Showing posts with label blues. Show all posts
Showing posts with label blues. Show all posts

Thursday, January 13, 2022

Nat King Cole & W.C. Handy

These two musical giants from Alabama are linked by the 1958 film St. Louis Blues. Cole played Handy in the film named after one of his best known songs and loosely based on his life. Actress Ruby Dee and several other jazz greats such as Pearl Bailey, Cab Calloway and Ella Fitzgerald also appear. Gospel singer Mahalia Jackson is in the movie, which features more than ten of Handy's songs. Cole released an album of Handy compositions to accompany the film. 

William Christopher Handy was  born in Florence on November 16, 1873. He was the son and grandson of ministers, and the family saw that he received a good education. His father Charles discouraged an interest in secular music, but Handy was able to gain local exposure to it anyway in the form of folk and popular music from a fiddler, "Uncle Whit" Walker and the marches and cakewalks of minstrel shows passing through his home town. 

Handy earned a teaching certificate, but soon was making more money at the Bessemer Iron Works near Birmingham.
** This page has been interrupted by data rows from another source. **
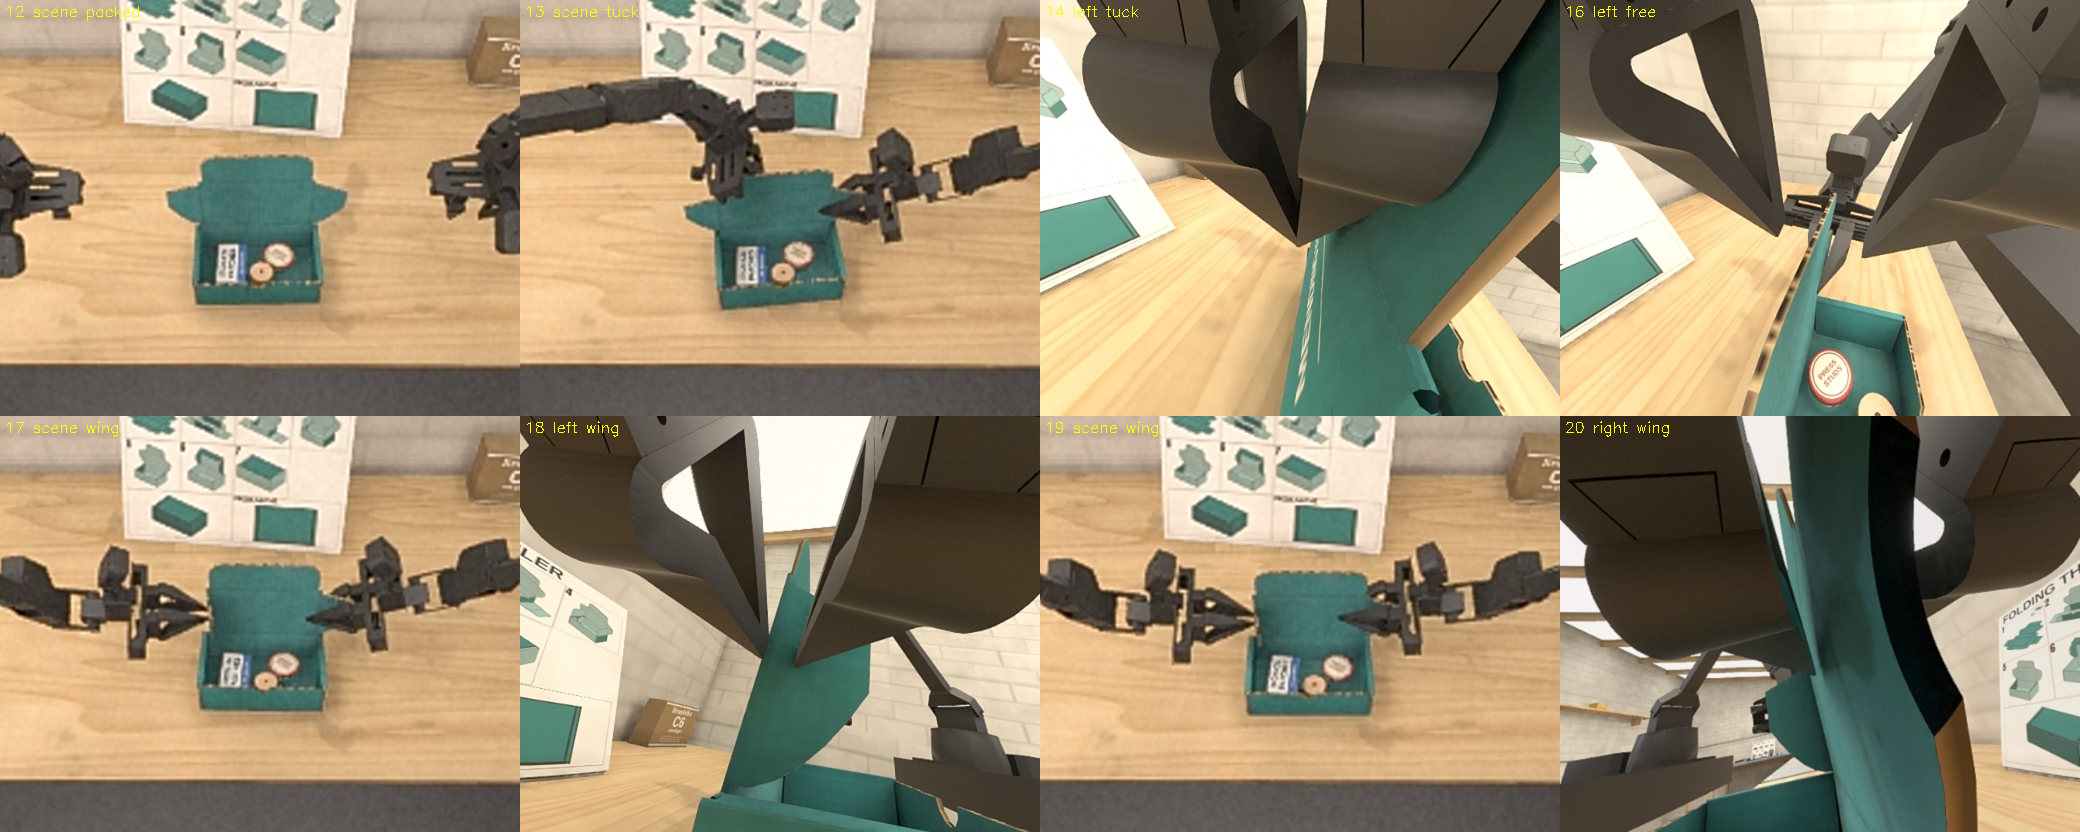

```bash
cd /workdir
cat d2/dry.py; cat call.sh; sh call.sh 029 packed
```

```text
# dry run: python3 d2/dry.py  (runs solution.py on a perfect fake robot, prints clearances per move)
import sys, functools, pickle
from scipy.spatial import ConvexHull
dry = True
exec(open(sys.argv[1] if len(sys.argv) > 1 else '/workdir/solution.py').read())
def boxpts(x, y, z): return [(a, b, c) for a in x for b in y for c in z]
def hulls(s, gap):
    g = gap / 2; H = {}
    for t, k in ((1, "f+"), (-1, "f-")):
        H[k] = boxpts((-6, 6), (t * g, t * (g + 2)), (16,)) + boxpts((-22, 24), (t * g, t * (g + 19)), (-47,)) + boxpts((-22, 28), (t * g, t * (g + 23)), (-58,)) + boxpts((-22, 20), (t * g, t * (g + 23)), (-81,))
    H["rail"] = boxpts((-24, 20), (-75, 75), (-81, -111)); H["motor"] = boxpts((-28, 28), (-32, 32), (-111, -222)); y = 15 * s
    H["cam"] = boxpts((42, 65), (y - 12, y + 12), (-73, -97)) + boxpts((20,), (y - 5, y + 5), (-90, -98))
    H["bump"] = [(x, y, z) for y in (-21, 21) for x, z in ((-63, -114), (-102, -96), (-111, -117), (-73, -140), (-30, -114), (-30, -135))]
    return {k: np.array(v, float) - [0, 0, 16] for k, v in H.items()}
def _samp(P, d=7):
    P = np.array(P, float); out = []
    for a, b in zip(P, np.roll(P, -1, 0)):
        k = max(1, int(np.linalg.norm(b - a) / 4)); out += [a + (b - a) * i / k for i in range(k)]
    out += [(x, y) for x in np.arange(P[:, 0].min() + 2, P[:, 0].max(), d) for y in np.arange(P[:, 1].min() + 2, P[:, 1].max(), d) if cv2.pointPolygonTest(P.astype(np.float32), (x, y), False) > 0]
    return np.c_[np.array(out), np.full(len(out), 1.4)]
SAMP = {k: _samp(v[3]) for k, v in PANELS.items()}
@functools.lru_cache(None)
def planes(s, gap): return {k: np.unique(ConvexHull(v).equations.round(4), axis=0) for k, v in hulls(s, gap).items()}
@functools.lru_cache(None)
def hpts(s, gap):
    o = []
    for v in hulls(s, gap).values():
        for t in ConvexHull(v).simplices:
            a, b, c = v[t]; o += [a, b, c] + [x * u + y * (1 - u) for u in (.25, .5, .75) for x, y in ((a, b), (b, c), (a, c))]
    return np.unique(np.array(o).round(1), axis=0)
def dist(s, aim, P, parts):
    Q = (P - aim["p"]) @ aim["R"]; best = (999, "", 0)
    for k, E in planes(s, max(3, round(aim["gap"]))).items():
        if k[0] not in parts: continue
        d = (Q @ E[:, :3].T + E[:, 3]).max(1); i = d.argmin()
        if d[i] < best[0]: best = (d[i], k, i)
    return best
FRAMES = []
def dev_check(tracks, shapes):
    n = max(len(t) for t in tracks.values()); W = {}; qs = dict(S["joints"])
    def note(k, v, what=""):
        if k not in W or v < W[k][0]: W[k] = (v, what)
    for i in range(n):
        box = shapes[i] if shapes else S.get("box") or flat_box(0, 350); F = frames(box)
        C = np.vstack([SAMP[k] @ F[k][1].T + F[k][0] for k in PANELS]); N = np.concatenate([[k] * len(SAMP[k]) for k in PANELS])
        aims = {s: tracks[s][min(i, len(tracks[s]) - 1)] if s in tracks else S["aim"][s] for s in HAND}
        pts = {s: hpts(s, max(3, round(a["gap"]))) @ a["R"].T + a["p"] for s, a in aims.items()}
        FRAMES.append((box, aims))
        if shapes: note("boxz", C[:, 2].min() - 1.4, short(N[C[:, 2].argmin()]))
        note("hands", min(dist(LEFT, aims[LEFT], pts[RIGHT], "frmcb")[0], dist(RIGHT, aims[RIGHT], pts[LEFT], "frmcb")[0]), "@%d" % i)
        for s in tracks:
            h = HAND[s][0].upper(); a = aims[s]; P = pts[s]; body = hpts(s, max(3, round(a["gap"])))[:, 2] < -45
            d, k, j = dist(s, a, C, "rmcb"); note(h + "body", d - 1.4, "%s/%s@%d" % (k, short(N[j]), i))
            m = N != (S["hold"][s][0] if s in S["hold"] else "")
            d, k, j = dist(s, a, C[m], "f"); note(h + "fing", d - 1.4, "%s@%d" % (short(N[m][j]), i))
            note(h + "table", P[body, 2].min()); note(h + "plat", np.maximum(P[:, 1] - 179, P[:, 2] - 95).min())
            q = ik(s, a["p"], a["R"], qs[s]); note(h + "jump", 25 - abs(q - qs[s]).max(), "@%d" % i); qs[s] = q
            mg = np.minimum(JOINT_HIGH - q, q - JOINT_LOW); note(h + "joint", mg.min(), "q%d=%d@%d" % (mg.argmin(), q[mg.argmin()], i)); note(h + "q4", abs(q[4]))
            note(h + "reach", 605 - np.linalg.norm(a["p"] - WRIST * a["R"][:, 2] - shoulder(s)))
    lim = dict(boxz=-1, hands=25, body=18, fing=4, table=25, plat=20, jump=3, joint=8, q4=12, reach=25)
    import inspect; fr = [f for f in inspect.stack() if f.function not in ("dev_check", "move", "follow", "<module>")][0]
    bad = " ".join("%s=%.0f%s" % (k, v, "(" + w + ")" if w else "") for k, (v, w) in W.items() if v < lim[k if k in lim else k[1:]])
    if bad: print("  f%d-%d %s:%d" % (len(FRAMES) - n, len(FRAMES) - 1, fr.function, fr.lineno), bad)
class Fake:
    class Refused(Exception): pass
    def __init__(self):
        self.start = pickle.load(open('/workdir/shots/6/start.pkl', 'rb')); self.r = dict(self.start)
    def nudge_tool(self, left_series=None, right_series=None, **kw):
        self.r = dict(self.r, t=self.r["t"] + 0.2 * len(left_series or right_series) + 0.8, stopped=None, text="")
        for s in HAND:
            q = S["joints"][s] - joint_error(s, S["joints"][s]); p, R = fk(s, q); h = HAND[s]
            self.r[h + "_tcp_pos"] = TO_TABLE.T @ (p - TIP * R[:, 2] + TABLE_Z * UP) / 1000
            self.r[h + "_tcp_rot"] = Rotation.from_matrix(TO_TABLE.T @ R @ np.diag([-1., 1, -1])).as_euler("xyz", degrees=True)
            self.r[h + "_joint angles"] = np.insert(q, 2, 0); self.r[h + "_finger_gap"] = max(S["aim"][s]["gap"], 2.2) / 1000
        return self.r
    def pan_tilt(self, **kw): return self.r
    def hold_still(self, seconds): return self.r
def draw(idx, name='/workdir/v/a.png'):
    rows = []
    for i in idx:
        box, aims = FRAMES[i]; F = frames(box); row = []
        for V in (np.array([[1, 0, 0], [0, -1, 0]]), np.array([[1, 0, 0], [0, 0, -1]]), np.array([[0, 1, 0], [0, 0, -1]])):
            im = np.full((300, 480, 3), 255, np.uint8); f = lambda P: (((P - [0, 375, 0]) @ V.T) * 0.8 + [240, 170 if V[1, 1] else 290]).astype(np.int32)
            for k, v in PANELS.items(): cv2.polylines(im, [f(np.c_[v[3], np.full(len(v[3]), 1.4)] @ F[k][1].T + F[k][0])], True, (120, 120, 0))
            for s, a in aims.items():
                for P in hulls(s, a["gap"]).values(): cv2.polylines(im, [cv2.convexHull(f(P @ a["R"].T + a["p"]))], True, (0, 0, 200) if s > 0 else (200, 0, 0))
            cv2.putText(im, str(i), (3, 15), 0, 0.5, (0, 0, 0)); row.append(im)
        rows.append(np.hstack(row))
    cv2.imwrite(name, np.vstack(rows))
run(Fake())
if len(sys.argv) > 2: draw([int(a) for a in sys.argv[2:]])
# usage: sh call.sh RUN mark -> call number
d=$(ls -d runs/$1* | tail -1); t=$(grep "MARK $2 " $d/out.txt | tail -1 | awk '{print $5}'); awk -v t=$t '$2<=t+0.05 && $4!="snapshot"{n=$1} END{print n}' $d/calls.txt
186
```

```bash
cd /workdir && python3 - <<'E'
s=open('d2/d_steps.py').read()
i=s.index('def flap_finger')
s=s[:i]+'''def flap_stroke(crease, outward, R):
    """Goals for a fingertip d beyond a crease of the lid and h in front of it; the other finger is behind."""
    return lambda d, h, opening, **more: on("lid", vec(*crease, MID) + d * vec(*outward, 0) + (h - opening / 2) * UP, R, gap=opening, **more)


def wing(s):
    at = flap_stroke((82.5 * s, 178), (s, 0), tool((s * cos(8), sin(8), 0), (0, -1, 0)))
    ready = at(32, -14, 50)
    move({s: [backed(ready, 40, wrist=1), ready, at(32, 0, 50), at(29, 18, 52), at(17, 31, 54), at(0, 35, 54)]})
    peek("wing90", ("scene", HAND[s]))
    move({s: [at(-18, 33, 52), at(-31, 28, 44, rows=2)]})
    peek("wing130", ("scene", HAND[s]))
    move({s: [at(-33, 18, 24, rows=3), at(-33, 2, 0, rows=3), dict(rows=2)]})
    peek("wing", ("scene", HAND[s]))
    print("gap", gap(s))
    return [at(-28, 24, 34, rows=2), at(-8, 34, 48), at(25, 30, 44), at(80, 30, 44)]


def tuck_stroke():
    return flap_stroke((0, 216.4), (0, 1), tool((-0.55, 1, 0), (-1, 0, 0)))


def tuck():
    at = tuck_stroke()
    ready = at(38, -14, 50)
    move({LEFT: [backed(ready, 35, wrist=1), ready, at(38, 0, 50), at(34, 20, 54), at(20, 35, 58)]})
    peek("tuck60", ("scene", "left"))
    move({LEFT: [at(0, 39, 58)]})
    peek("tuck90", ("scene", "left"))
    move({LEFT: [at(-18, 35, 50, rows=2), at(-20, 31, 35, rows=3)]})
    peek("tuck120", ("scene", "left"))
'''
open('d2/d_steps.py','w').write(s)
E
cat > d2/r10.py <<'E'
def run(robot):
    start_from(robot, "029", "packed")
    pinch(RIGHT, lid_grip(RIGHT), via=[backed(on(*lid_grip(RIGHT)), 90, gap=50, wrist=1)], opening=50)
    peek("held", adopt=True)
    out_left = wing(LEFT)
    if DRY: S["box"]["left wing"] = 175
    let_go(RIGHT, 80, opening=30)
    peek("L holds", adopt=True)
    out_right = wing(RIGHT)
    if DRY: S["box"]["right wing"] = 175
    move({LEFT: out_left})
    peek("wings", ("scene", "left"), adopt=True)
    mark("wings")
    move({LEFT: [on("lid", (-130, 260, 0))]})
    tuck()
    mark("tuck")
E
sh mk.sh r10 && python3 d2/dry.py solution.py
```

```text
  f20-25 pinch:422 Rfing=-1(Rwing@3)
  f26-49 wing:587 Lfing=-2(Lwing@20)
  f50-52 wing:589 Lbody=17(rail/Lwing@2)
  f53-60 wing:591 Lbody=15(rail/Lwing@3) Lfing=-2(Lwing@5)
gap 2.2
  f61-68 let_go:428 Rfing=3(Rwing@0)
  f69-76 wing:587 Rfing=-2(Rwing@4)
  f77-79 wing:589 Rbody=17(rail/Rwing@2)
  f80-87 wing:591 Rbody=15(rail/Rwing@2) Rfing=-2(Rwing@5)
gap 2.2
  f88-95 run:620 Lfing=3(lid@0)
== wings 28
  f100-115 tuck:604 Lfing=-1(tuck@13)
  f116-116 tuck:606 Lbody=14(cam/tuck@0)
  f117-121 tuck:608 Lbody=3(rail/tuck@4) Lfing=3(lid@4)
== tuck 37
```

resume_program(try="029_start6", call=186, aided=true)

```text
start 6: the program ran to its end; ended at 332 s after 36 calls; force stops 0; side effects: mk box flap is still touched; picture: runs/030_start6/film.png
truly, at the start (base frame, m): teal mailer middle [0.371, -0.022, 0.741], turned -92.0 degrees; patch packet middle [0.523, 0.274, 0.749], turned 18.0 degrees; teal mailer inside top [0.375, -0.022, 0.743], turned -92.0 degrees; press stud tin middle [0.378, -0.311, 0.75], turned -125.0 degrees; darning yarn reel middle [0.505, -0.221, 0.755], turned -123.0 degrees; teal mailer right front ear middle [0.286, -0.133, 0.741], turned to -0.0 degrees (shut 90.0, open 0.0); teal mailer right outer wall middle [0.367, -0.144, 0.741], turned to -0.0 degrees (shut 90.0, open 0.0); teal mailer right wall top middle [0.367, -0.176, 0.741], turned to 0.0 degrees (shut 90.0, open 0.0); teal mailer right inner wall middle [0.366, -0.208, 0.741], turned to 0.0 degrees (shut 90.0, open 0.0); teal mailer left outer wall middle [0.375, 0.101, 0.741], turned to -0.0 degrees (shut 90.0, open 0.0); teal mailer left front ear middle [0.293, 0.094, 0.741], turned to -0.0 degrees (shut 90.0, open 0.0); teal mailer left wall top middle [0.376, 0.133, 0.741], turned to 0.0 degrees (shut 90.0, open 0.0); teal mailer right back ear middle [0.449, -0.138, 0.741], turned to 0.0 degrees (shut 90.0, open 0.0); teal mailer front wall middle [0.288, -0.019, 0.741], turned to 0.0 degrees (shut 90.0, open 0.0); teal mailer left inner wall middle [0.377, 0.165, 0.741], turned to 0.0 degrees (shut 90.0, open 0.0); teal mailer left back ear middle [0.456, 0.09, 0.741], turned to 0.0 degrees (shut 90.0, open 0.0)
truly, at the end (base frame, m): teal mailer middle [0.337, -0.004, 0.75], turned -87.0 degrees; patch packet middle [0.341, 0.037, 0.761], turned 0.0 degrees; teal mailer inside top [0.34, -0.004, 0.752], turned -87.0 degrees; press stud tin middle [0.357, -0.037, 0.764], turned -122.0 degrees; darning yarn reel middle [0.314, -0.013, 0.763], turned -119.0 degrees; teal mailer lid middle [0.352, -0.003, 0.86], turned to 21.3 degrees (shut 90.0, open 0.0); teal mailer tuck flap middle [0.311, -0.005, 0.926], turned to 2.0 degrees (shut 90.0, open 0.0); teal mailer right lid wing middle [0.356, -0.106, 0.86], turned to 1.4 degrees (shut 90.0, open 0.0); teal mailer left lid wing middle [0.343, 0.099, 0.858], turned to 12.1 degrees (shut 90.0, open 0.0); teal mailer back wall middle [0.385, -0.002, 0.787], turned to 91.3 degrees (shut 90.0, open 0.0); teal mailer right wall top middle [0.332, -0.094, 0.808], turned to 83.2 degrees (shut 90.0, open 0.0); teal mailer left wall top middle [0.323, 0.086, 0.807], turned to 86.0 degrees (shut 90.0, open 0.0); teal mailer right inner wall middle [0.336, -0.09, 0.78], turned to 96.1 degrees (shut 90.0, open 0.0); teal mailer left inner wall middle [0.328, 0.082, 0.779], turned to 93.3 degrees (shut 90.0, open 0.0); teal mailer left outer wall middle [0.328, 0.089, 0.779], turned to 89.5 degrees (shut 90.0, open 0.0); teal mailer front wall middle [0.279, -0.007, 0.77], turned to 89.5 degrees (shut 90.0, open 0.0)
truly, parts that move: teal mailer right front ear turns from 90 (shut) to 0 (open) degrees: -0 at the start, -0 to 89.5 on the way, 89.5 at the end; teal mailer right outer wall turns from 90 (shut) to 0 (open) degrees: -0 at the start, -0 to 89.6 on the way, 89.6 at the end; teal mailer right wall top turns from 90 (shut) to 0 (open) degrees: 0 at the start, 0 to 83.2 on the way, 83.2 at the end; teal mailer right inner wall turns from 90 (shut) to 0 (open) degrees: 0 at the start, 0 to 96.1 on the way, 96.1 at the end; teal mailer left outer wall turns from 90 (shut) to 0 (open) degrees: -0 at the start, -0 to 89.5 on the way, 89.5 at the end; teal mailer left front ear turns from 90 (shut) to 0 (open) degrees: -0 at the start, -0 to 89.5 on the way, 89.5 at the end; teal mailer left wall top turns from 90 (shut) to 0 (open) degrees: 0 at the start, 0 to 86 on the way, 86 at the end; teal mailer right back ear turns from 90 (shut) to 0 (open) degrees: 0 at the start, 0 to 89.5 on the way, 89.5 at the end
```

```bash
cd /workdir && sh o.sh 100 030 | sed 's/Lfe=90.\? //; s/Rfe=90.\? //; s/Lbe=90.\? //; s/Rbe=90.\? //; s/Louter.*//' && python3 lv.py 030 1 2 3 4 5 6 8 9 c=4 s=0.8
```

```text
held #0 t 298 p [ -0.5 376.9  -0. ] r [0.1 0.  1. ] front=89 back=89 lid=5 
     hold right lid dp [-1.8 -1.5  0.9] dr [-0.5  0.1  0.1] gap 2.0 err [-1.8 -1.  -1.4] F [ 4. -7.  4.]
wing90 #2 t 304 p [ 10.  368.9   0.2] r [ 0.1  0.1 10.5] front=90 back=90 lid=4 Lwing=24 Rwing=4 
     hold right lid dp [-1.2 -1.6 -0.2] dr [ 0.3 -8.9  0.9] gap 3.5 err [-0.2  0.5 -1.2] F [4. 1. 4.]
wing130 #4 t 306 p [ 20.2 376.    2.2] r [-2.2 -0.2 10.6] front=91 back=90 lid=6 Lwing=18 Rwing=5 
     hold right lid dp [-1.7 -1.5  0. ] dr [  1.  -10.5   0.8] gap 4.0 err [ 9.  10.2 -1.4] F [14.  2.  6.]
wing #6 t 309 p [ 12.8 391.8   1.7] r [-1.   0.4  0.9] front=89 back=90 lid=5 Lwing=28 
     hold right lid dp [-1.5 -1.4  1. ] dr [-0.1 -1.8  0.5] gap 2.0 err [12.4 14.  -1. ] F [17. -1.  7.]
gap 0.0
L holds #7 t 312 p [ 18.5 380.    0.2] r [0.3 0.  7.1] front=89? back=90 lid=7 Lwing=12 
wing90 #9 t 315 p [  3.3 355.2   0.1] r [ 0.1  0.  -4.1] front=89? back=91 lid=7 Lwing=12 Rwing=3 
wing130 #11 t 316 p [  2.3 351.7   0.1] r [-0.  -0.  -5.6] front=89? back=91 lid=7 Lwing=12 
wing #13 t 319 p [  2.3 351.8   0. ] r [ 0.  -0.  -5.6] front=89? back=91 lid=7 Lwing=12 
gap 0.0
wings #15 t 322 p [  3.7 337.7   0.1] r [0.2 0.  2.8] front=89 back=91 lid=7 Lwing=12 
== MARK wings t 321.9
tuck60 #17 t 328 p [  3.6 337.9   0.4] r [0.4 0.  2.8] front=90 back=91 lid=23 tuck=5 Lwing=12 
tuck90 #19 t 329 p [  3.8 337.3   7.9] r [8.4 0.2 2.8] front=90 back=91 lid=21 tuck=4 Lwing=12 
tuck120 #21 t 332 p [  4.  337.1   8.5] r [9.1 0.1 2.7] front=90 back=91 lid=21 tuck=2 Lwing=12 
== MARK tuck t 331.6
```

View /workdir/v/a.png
He joined a vocal quartet that toured as far as St. Louis, where they were stranded, and he heard some of the folk materials that would become his most famous composition. He then joined a minstrel show as the cornet player in their marching band and toured to Canada, Cuba, and many others places. After a time back in Alabama and in Mississippi, he settled in Memphis where his blues song writing and publishing flourished. By the time of his death on March 28, 1958, Handy was known around the world for his musical contributions. A U.S. postage stamp was issued in his honor in 1969. 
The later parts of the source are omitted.